A few seconds passed. Bigelow marshaled his grief. "Jenette," he said, "you got us into this. We believe in the cause, and we believe in you and that means you have to live, otherwise—" Bigelow waved an arm to encompass the wounded, Coffin Island, the body bags, "—otherwise all this was for nothing."
Marsh piped up again. "That's right. Don't get me wrong, we're all in this together—but you are the one with the vision." Marsh chose her next words carefully. "Some of us have seen the worms too many times, and it isn't nice. I don't know how Dr. Bigelow feels, but some of us don't want to end up that way—we've vowed to never end up that way. We're not evil people. We'll do anything for the cause, except commit suicide. We're not as strong as you. So when it comes right down to it, we'll keep on going to Sacrament and domestics will keep on dying unless you find a solution."
Confession over, Marsh closed her eyes.
Jenette found herself staring down at Bronte's shrinktight cocoon. Somehow, she had moved over to it. The smell of immune venom was overwhelming. A few feet to the right, the incinerod had charred Mok's remains to ash.
"Who's going to carry the torch if not for Jenette Tesla?" Marsh asked, eyes still shut.
What should she do? What?
The fate of every human and domestic on New Ascension hinged on what Jenette chose. The options were horribly simple: compromise her principles and have a chance to find a solution to Scourge and Sacrament, or stand firm to those principles and die. This, she realized, must have
been how the whole travesty of Sacrament started, with her father making a series of pragmatic decisions to stay alive, convinced that he was making the high moral choice every step of the way.
As Jenette agonized, the heavy lifter floated slowly closer, the heavy reactor skimming a few yards above the ground, then sinking as Arrou let the thrusters idle down. An uncomfortable flatulence sounded as the reactor compressed heaps of slime, forcing bubbles of trapped air through the grim goo. The lifter's robotic grappling arms disengaged and folded under the lifter's belly. Then the orbiter itself landed.
Jenette forced her hands off of the body bag.
Every fiber in her body protested, crying out with craving. Craving!
Jenette picked up the incinerod. Shook off the ash.
"There won't be a torch to carry if I give in," Jenette said, as much for herself as for Marsh and Bigelow.
Flip, flip, twist. She reset the burn cycle. Click.
Get up now. Steady. Don't look back.
The incinerod began its task yet again as Jenette turned and, stumbling, fled into the lurid landscape.
XXXIX
Pilot Academy transcript, 10.21.3530.
Subject: Lindal Karr, aged sixteen years.
Document status: CLASSIFIED.
(Vidun and Uttz march down a sterile looking corridor.)
Vidun: Why haven't you examined the surveillance recordings?
Dr.

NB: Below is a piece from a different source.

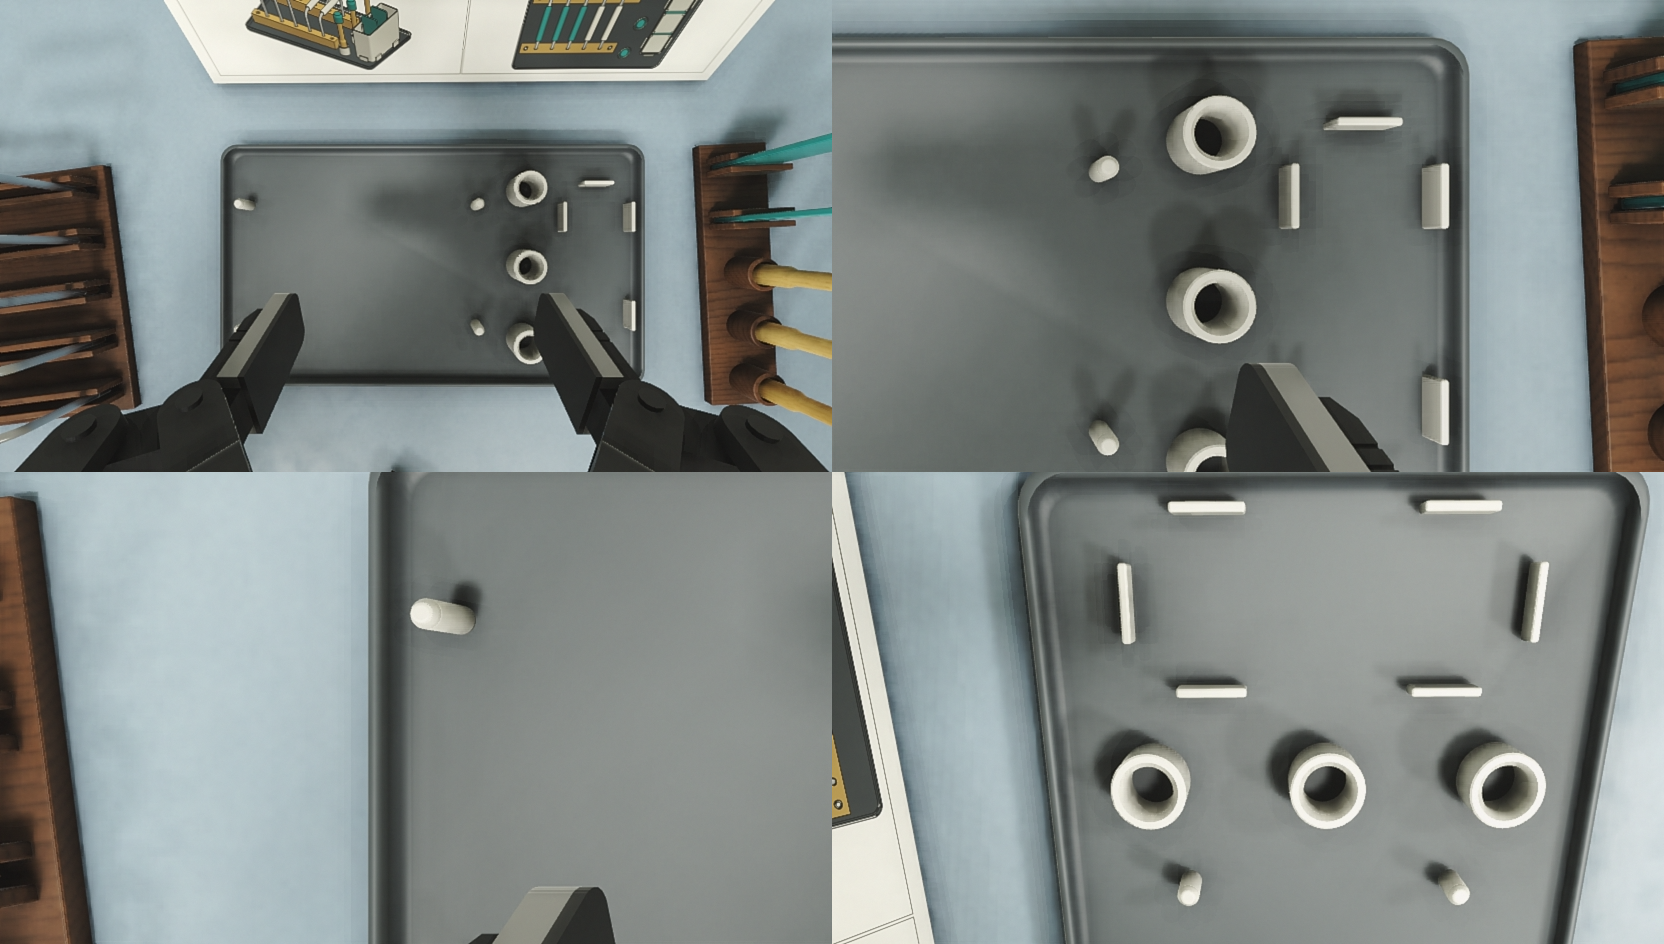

Uttz: I am no voyeur, sir. If you desire information, I suggest you examine them yourself.
Vidun: I suggest you attend to your duty, Doctor. Pilot candidates must procreate.
Dr. Uttz (annoyed): We are using all possible methods to breed candidate Karr. We have extracted every drop of semen that he's produced since becoming pubescent. We've artificially inseminated thousands of women. We've isolated DNA sequences, which we suspect code for fugue immunity, and spliced them into human zygotes. Nothing works. None of the resulting children exhibit fugue-immunity. Obviously, whatever makes Lindal Karr a Pilot is not reflected in his sperm cells.